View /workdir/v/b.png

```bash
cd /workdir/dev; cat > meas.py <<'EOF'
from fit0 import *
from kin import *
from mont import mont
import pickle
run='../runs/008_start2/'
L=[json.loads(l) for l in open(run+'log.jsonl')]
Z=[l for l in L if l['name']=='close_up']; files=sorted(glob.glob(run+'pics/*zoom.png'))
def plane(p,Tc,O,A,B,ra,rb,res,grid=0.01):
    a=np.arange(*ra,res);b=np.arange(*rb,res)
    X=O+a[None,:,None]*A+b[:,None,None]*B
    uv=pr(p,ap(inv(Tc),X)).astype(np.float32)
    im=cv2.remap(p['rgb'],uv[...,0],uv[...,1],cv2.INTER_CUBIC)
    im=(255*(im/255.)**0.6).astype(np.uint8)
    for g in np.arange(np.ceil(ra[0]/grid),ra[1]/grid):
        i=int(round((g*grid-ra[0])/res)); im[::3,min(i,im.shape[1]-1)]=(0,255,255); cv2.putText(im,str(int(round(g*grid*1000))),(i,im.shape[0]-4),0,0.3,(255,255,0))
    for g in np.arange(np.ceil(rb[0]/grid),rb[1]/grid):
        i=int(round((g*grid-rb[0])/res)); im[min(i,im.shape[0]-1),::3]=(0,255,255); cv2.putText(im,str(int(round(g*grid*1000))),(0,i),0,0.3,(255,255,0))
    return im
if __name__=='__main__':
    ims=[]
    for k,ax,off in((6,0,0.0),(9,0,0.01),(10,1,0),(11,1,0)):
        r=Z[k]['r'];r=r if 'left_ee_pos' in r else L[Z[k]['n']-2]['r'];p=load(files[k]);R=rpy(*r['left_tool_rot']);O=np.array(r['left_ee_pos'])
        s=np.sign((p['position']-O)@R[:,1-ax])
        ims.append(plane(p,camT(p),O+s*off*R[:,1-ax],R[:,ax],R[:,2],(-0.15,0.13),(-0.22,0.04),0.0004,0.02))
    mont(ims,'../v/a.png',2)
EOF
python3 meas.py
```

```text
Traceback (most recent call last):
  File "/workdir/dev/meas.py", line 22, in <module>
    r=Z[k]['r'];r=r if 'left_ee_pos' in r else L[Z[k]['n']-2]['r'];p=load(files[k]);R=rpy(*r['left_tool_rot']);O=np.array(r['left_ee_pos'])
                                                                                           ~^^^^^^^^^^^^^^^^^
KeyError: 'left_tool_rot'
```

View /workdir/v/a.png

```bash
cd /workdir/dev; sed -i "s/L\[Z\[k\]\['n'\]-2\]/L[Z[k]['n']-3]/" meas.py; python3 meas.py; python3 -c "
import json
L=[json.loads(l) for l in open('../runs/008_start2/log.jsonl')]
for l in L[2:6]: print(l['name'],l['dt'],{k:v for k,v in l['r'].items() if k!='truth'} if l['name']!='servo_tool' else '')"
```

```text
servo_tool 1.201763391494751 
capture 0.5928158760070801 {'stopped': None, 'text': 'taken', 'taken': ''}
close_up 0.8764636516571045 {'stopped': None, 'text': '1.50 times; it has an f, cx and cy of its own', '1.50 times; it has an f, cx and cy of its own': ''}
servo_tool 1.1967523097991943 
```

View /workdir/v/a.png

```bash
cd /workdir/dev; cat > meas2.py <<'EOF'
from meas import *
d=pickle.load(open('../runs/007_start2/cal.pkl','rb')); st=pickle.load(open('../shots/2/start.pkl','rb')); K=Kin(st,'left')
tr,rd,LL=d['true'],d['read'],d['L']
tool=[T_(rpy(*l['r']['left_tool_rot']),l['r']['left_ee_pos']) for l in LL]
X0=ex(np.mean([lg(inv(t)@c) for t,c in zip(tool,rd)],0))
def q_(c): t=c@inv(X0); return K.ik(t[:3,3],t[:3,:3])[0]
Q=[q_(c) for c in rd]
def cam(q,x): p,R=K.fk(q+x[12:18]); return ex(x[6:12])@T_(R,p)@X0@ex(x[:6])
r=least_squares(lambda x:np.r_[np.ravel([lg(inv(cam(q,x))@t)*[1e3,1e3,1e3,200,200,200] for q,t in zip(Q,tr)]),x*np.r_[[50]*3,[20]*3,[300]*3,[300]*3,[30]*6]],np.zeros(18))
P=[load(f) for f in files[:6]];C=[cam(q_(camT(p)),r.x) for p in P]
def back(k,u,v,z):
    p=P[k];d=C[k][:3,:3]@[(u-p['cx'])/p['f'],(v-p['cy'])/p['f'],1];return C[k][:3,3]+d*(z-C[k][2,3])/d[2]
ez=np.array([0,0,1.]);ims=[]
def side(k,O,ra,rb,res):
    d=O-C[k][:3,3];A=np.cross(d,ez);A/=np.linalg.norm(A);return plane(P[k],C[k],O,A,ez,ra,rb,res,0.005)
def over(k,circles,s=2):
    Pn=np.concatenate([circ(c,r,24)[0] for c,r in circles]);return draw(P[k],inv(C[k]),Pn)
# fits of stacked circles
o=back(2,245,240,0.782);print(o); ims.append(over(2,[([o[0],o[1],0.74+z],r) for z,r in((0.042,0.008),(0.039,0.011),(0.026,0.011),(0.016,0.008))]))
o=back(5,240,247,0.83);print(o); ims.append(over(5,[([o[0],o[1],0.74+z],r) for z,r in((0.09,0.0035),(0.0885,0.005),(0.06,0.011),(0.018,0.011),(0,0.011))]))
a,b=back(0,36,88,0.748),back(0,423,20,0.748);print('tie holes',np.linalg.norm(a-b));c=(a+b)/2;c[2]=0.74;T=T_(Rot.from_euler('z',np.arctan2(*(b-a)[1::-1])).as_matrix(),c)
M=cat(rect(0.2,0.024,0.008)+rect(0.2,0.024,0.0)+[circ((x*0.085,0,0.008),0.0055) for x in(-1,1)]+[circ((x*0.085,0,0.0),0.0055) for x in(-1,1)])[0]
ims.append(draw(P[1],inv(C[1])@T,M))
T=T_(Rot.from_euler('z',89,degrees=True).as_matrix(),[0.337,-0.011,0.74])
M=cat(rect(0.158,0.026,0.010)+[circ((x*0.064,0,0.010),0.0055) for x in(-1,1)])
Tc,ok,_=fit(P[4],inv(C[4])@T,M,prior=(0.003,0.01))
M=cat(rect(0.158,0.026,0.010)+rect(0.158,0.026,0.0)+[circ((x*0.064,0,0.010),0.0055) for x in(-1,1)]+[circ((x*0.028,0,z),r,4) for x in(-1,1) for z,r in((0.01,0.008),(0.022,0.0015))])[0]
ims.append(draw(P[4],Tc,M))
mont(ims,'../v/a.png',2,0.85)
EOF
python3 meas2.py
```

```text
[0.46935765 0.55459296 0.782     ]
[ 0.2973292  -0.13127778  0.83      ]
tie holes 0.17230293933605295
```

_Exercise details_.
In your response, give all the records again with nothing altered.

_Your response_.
View /workdir/v/b.png

```bash
cd /workdir/dev; cat > meas.py <<'EOF'
from fit0 import *
from kin import *
from mont import mont
import pickle
run='../runs/008_start2/'
L=[json.loads(l) for l in open(run+'log.jsonl')]
Z=[l for l in L if l['name']=='close_up']; files=sorted(glob.glob(run+'pics/*zoom.png'))
def plane(p,Tc,O,A,B,ra,rb,res,grid=0.01):
    a=np.arange(*ra,res);b=np.arange(*rb,res)
    X=O+a[None,:,None]*A+b[:,None,None]*B
    uv=pr(p,ap(inv(Tc),X)).astype(np.float32)
    im=cv2.remap(p['rgb'],uv[...,0],uv[...,1],cv2.INTER_CUBIC)
    im=(255*(im/255.)**0.6).astype(np.uint8)
    for g in np.arange(np.ceil(ra[0]/grid),ra[1]/grid):
        i=int(round((g*grid-ra[0])/res)); im[::3,min(i,im.shape[1]-1)]=(0,255,255); cv2.putText(im,str(int(round(g*grid*1000))),(i,im.shape[0]-4),0,0.3,(255,255,0))
    for g in np.arange(np.ceil(rb[0]/grid),rb[1]/grid):
        i=int(round((g*grid-rb[0])/res)); im[min(i,im.shape[0]-1),::3]=(0,255,255); cv2.putText(im,str(int(round(g*grid*1000))),(0,i),0,0.3,(255,255,0))
    return im
if __name__=='__main__':
    ims=[]
    for k,ax,off in((6,0,0.0),(9,0,0.01),(10,1,0),(11,1,0)):
        r=Z[k]['r'];r=r if 'left_ee_pos' in r else L[Z[k]['n']-2]['r'];p=load(files[k]);R=rpy(*r['left_tool_rot']);O=np.array(r['left_ee_pos'])
        s=np.sign((p['position']-O)@R[:,1-ax])
        ims.append(plane(p,camT(p),O+s*off*R[:,1-ax],R[:,ax],R[:,2],(-0.15,0.13),(-0.22,0.04),0.0004,0.02))
    mont(ims,'../v/a.png',2)
EOF
python3 meas.py
```

```text
Traceback (most recent call last):
  File "/workdir/dev/meas.py", line 22, in <module>
    r=Z[k]['r'];r=r if 'left_ee_pos' in r else L[Z[k]['n']-2]['r'];p=load(files[k]);R=rpy(*r['left_tool_rot']);O=np.array(r['left_ee_pos'])
                                                                                           ~^^^^^^^^^^^^^^^^^
KeyError: 'left_tool_rot'
```

View /workdir/v/a.png

```bash
cd /workdir/dev; sed -i "s/L\[Z\[k\]\['n'\]-2\]/L[Z[k]['n']-3]/" meas.py; python3 meas.py; python3 -c "
import json
L=[json.loads(l) for l in open('../runs/008_start2/log.jsonl')]
for l in L[2:6]: print(l['name'],l['dt'],{k:v for k,v in l['r'].items() if k!='truth'} if l['name']!='servo_tool' else '')"
```

```text
servo_tool 1.201763391494751 
capture 0.5928158760070801 {'stopped': None, 'text': 'taken', 'taken': ''}
close_up 0.8764636516571045 {'stopped': None, 'text': '1.50 times; it has an f, cx and cy of its own', '1.50 times; it has an f, cx and cy of its own': ''}
servo_tool 1.1967523097991943 
```

View /workdir/v/a.png

```bash
cd /workdir/dev; cat > meas2.py <<'EOF'
from meas import *
d=pickle.load(open('../runs/007_start2/cal.pkl','rb')); st=pickle.load(open('../shots/2/start.pkl','rb')); K=Kin(st,'left')
tr,rd,LL=d['true'],d['read'],d['L']
tool=[T_(rpy(*l['r']['left_tool_rot']),l['r']['left_ee_pos']) for l in LL]
X0=ex(np.mean([lg(inv(t)@c) for t,c in zip(tool,rd)],0))
def q_(c): t=c@inv(X0); return K.ik(t[:3,3],t[:3,:3])[0]
Q=[q_(c) for c in rd]
def cam(q,x): p,R=K.fk(q+x[12:18]); return ex(x[6:12])@T_(R,p)@X0@ex(x[:6])
r=least_squares(lambda x:np.r_[np.ravel([lg(inv(cam(q,x))@t)*[1e3,1e3,1e3,200,200,200] for q,t in zip(Q,tr)]),x*np.r_[[50]*3,[20]*3,[300]*3,[300]*3,[30]*6]],np.zeros(18))
P=[load(f) for f in files[:6]];C=[cam(q_(camT(p)),r.x) for p in P]
def back(k,u,v,z):
    p=P[k];d=C[k][:3,:3]@[(u-p['cx'])/p['f'],(v-p['cy'])/p['f'],1];return C[k][:3,3]+d*(z-C[k][2,3])/d[2]
ez=np.array([0,0,1.]);ims=[]
def side(k,O,ra,rb,res):
    d=O-C[k][:3,3];A=np.cross(d,ez);A/=np.linalg.norm(A);return plane(P[k],C[k],O,A,ez,ra,rb,res,0.005)
def over(k,circles,s=2):
    Pn=np.concatenate([circ(c,r,24)[0] for c,r in circles]);return draw(P[k],inv(C[k]),Pn)
# fits of stacked circles
o=back(2,245,240,0.782);print(o); ims.append(over(2,[([o[0],o[1],0.74+z],r) for z,r in((0.042,0.008),(0.039,0.011),(0.026,0.011),(0.016,0.008))]))
o=back(5,240,247,0.83);print(o); ims.append(over(5,[([o[0],o[1],0.74+z],r) for z,r in((0.09,0.0035),(0.0885,0.005),(0.06,0.011),(0.018,0.011),(0,0.011))]))
a,b=back(0,36,88,0.748),back(0,423,20,0.748);print('tie holes',np.linalg.norm(a-b));c=(a+b)/2;c[2]=0.74;T=T_(Rot.from_euler('z',np.arctan2(*(b-a)[1::-1])).as_matrix(),c)
M=cat(rect(0.2,0.024,0.008)+rect(0.2,0.024,0.0)+[circ((x*0.085,0,0.008),0.0055) for x in(-1,1)]+[circ((x*0.085,0,0.0),0.0055) for x in(-1,1)])[0]
ims.append(draw(P[1],inv(C[1])@T,M))
T=T_(Rot.from_euler('z',89,degrees=True).as_matrix(),[0.337,-0.011,0.74])
M=cat(rect(0.158,0.026,0.010)+[circ((x*0.064,0,0.010),0.0055) for x in(-1,1)])
Tc,ok,_=fit(P[4],inv(C[4])@T,M,prior=(0.003,0.01))
M=cat(rect(0.158,0.026,0.010)+rect(0.158,0.026,0.0)+[circ((x*0.064,0,0.010),0.0055) for x in(-1,1)]+[circ((x*0.028,0,z),r,4) for x in(-1,1) for z,r in((0.01,0.008),(0.022,0.0015))])[0]
ims.append(draw(P[4],Tc,M))
mont(ims,'../v/a.png',2,0.85)
EOF
python3 meas2.py
```

```text
[0.46935765 0.55459296 0.782     ]
[ 0.2973292  -0.13127778  0.83      ]
tie holes 0.17230293933605295
```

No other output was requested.